Not necessarily on behalf of the Arthritis Foundation, but just what I've observed is if you're transitioning a patient who is stable on the reference product to a biosimilar, because there are those differences, it is not a perfect one-to-one despite the fact that there are no safety signals in the data to date, and the F D A has approved these as having no clinically meaningful difference.

There's still a concern that there could be some sort of reaction. To transitioning someone who's stable. And I think where a lot of organizations and individual providers and patients are really thinking about that is around interchangeability. And the fact that none of these biosimilars, as of yet on market, at least in autoimmune disease, have that interchangeable designation.

So outside of interchangeability, that allows a pharmacist to automatically substitute. There's still that sticking. I think that a lot of it is an emotional kind of fear of change, tug more so than something that's really rooted in the data or science. And I think that both of those things can be true at the same time, which I would be happy to explore more if you want to.

[00:15:23] Stacey Richter: Sure. So let's explore how there's both an emotional component at play at the same time that there's a belief in the data. 

[00:15:30] Anna Hyde: For a person going through an autoimmune disease like rheumatoid arthritis, for example, it's a very tricky disease. It's hard to find something that's gonna work for you. Most patients have to cycle through several drugs before they find one that works.

And the words that we hear patients say when they talk about their disease journey are just wanted to get my life back. I was in the dark. I, I had poor quality of life. I felt lost. I was at rock bottom. These really serious ways of thinking about your life in those moments and when you find something that's working for you, then you hear, I my life back, it would, this is my miracle drug.

Those sorts of things. So there's a real fierce emotional poll to not wanting to quote rock the. That's something that we heard a lot as we were doing some focus groups and patient round tables in preparation for this moment in time, if I tell you that this biosimilar has no clinically meaningful difference and it is expected to have the exact same sort of impact to you and your disease, does that make you feel comfortable about switching to one?

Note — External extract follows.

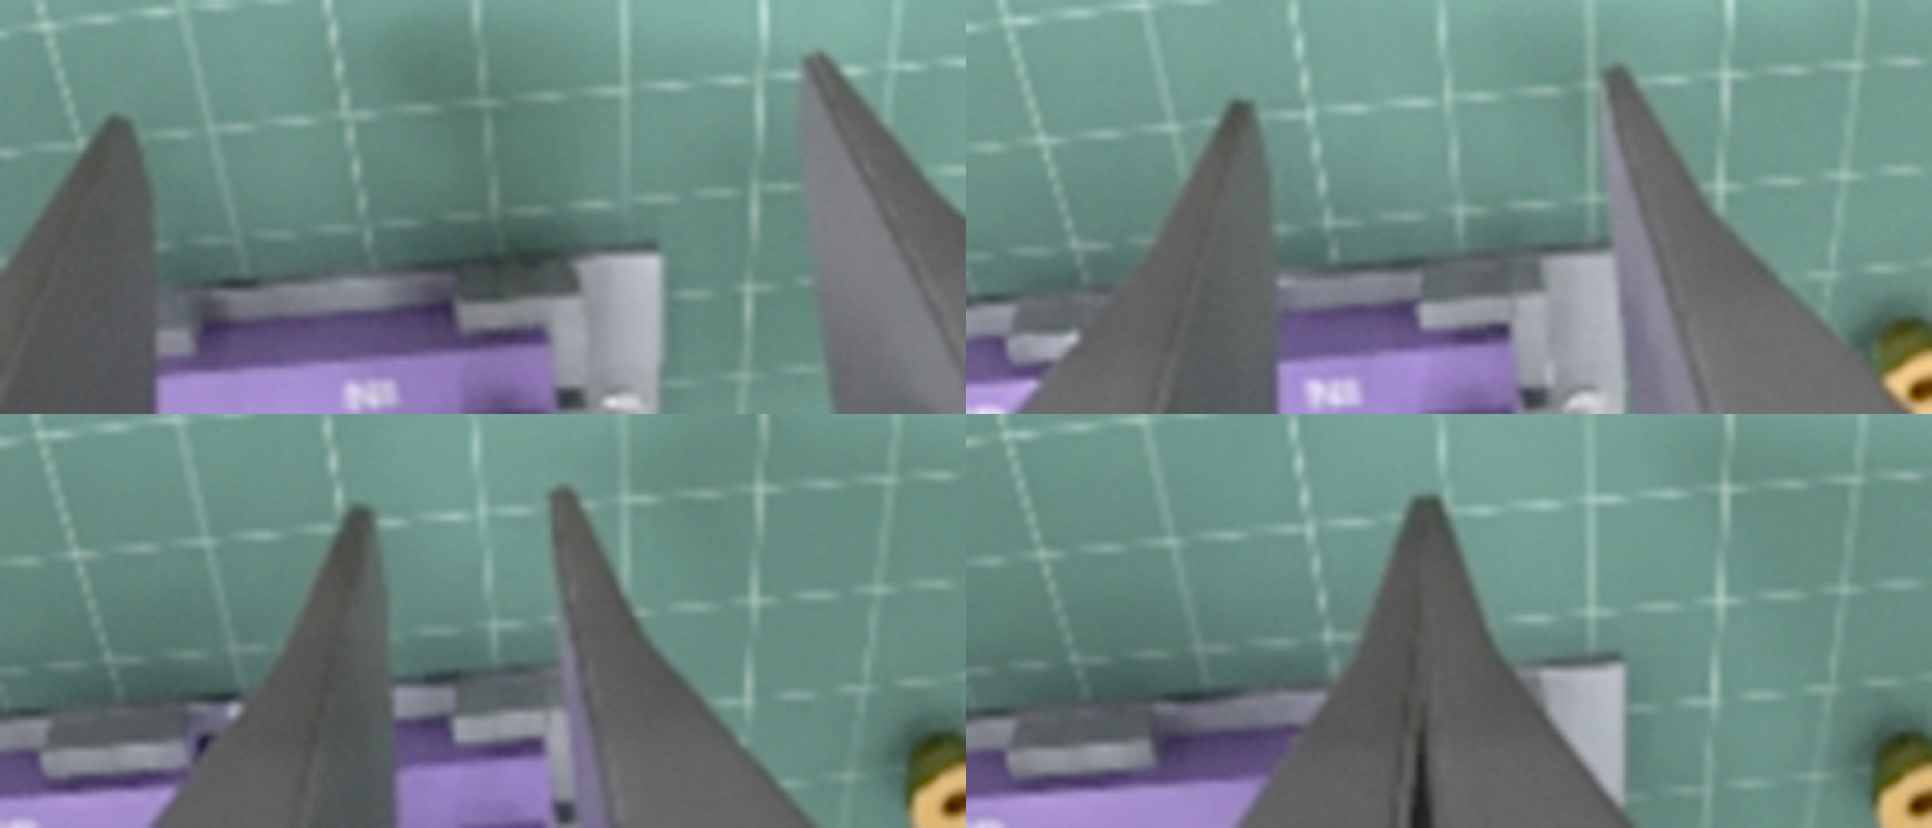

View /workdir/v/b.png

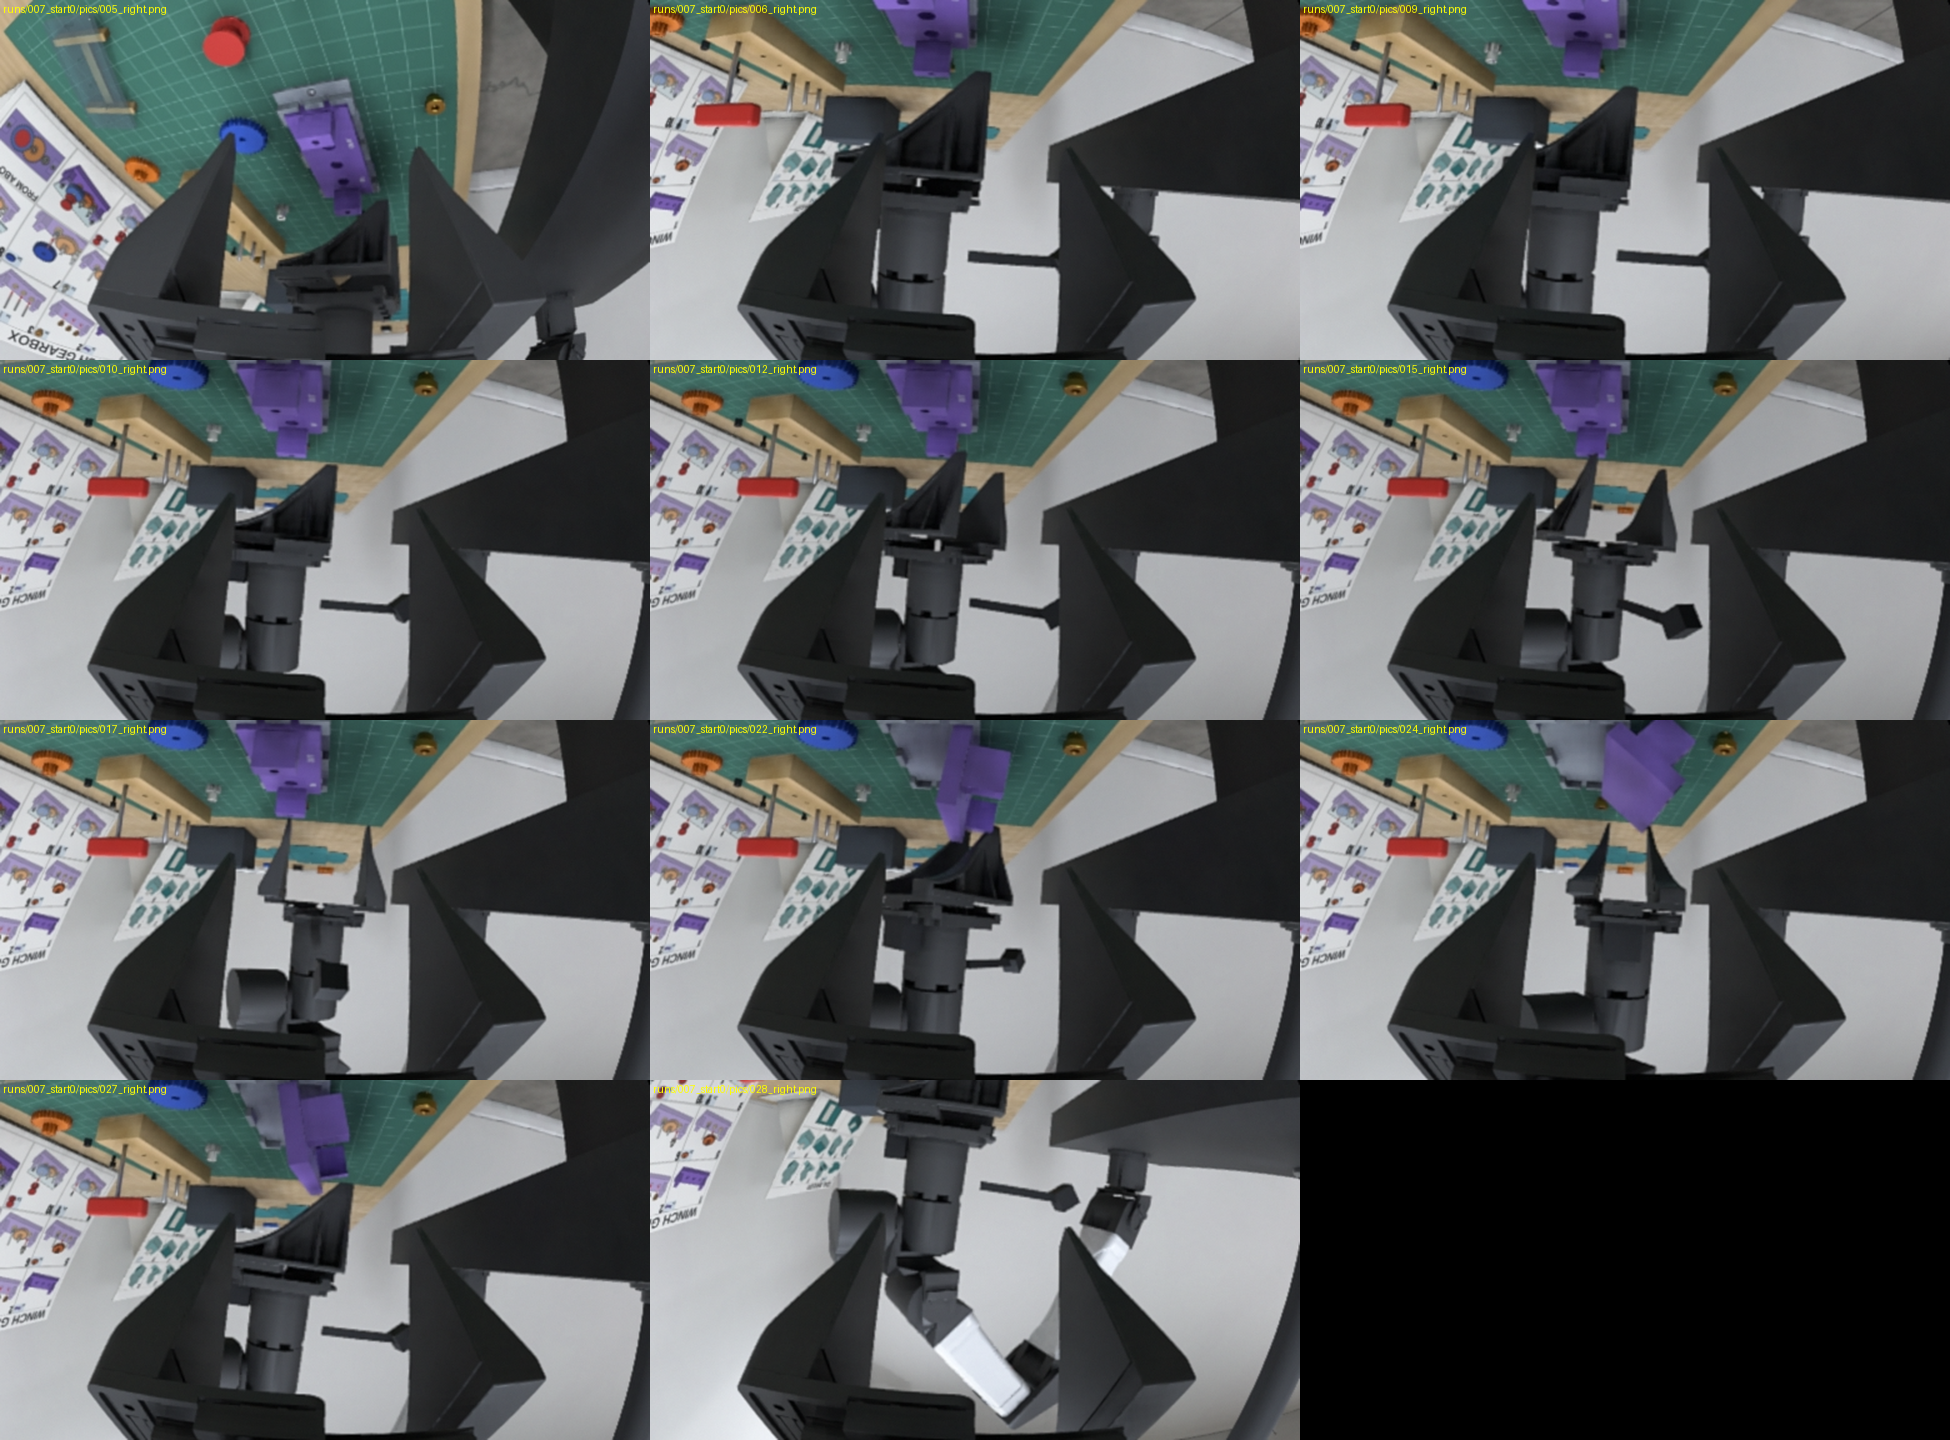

And the answers that we got back were pretty unanimously, no. If I am stable on this medication, why would I want to change? Even if you're telling me it's the same, even with that, You can prod a little bit, and this is true for healthcare providers as well, and show them some of the data points and the real world evidence that exists from other countries, and they'll say, okay, I hear that.

I get that it's supposed to be the same. So there needs to be, that goes back to the confidence building. There needs to be more emphasis on that education and discussion and really treating patients like they're an equal stakeholder at the table so that if they are gonna transition to a biosimilar, They feel like they have a support system.

They know where to go if they have an adverse reaction or if they're afraid they're gonna have one. They have their provider to talk to. There is a support system there for them to be as comfortable as possible as they're making the change. 

[00:17:25] Stacey Richter: There's a lot to unpack there. First of all, it definitely sounds like providers will need help and support providing that support network, which traditionally.

Manufacturers have provided, but traditionally generic manufacturers have had nothing to do with like, I could see that this is a whole new world here. 

[00:17:47] Anna Hyde: Absolutely. And as we look at it, we sort of feel like every stakeholder has a unique position and responsibility to make sure patients are okay. So for specialty pharmacists, it's if a drug is deemed interchangeable, And you're sort of the arbiter about whether you are going to substitute, you might be that last sort of point of contact with the patient.

And so in our mind, you then have an obligation to proactively talk to the patient about what's happening so that they don't find out they're on a biosimilar because they get a different box in the mail, for example. We also know that all of the injection devices are are gonna be different. There are going to be differences in each product.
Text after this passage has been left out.